Qualche sera fa ero con alcuni amici, tutti intorno ai 50 anni. In attesa che l’agnello cuocesse ci stavamo facendo un eufemistico paio di bicchieri di boha, una sorta di grappa che viene distillata illegalmente nelle case. Sei misuratini su dieci passano la notte trangugiandola allegramente. È buona, ma devi fidarti di chi l’ha prodotta, pena il rischio di stare male o addirittura morire, come accadde lo scorso anno a una ventina di persone a Tripoli. Ad ogni modo è più economica e di più facile reperimento di altri superalcolici venduti al mercato nero. Giusto per dare un’idea: una bottiglia di whisky di contrabbando costa tra i 130 e i 150 dìnari, un litro di ottima boha si aggira sui 15 dìnari.
Tra un sorso e l’altro si parlava di politica e delle operazioni in corso in Libia. C’era un tizio che non avevo mai visto prima: non molto alto, denti trascurati, pelle color bronzo, viso glabro, le mani tozze e callose da contadino. Aveva una tunica marrone e, data la giornata ventosa, sopra portava un cardigan blu scuro con il collo a v. Gli ultimi due bottoni sbottonati: facevo fatica a guardarlo senza ridere. Sembrava un incrocio tra un capomafia e una suora. Ma il suo abbigliamento improbabile, impreziosito da un paio di sandali impolverati e troppo grandi che mettevano in bella mostra l’alluce valgo, non è stato l’unico motivo di divertito stupore. Infatti, di punto in bianco, mi ha fatto una domanda che mi ha lasciato letteralmente basito.

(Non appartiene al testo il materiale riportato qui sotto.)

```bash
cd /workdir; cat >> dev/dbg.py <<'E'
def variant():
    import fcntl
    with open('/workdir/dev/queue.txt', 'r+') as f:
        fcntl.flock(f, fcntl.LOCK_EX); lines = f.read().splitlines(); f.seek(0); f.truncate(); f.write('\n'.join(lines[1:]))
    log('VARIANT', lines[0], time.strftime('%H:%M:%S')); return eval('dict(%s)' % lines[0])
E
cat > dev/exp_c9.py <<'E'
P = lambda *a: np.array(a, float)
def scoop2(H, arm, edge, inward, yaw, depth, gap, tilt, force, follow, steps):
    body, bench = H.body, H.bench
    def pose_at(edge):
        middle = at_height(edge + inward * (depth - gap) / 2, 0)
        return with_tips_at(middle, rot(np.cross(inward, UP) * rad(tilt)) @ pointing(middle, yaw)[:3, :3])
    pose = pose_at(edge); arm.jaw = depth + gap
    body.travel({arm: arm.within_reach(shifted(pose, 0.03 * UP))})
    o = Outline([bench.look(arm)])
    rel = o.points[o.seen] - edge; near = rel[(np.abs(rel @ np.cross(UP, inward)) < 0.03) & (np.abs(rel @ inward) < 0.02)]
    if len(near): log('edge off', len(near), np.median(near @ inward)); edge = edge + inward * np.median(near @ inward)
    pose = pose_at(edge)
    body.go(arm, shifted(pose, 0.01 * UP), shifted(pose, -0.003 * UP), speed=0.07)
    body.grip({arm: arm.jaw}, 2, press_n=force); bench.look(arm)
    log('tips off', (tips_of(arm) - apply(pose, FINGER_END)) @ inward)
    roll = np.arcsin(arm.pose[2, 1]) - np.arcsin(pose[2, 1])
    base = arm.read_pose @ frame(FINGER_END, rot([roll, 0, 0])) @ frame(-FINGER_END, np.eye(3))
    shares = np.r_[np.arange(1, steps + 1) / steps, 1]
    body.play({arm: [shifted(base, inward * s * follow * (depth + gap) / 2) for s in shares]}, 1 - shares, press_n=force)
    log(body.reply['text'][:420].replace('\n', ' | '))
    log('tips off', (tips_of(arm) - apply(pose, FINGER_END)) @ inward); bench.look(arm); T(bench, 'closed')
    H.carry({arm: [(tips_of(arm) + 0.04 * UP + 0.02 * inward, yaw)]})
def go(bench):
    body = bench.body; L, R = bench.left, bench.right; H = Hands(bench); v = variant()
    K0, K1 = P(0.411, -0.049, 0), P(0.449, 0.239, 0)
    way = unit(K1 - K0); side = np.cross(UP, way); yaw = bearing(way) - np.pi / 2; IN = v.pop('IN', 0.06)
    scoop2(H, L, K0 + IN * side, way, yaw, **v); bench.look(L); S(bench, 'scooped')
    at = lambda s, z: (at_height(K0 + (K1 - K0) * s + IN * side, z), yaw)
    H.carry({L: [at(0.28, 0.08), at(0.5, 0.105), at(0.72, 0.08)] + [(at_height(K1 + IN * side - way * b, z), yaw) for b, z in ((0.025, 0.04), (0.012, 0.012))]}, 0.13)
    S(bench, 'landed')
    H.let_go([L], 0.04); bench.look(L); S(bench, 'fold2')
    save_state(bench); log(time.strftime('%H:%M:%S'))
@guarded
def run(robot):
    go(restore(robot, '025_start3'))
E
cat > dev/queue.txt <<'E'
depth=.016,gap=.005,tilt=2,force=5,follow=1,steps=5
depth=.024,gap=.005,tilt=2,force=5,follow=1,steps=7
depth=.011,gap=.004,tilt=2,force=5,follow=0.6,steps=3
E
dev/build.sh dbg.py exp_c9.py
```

“Noi non ce la passiamo bene affatto, ma pure voi in Italia non è che siate messi molto meglio. Cos’è sta storia dei rifiuti tossici che contaminano le verdure?”. Ebbene sì. Per chi non l’avesse capito mi stava chiedendo della Terra dei fuochi. Non saprei se è stato per via della mia spiegazione incentrata sulle collusioni tra criminalità e istituzioni o se semplicemente si è trattato di un lampo analogico con l’Italia, ma il discorso è scivolato sull’anisetta. Forse perché ai tempi del re veniva bevuta dalla comunità italiana o forse perché è nominata in una scena del film Il Padrino, film che qui amano e idolatrano, considerandolo una sorta di compendio antropologico (alla pari dei western di Sergio Leone, va detto).
Per chi non lo sapesse l‘Anisetta Meletti è un liquore all’anice, sorella della sambuca e del mistrà, cugina dei vari pastis e ouzo. Gli ho spiegato che noi la beviamo in differenti modalità: liscia, con la mosca o come correzione per il caffè. Ho anche provato ad appurare se conoscessero quello che reputo il distillato all’anice migliore in circolazione, il Varnelli. Niente. Ho invece evitato di raccontagli di quella volta in cui a Roma chiesi un Mistrà Pallini in uno di quei bar di quartiere con il mobilio fermo ai ’70 e un vecchietto che mi stava accanto, abbassando la gazzetta dello sport, guardò il barista commentando “ma ancora la fanno quella schifezza?”.
È stato Mohammed a chiarirmi la storia dell’anisetta “mi ricordo che gli anziani la chiamavano cappotto per senzatetto. Allora la provai e compresi il perché di quel nome: se ti ci sbronzi, puoi anche dormire nudo in una pozza d’acqua d’inverno”.
Insomma, a partire da un semplice cappotto, attraverso le tangenti della polisemia, mi resta un trittico d’italianità niente male: stile, divorzi e sbronze. Nulla da obiettare. Ci posso stare.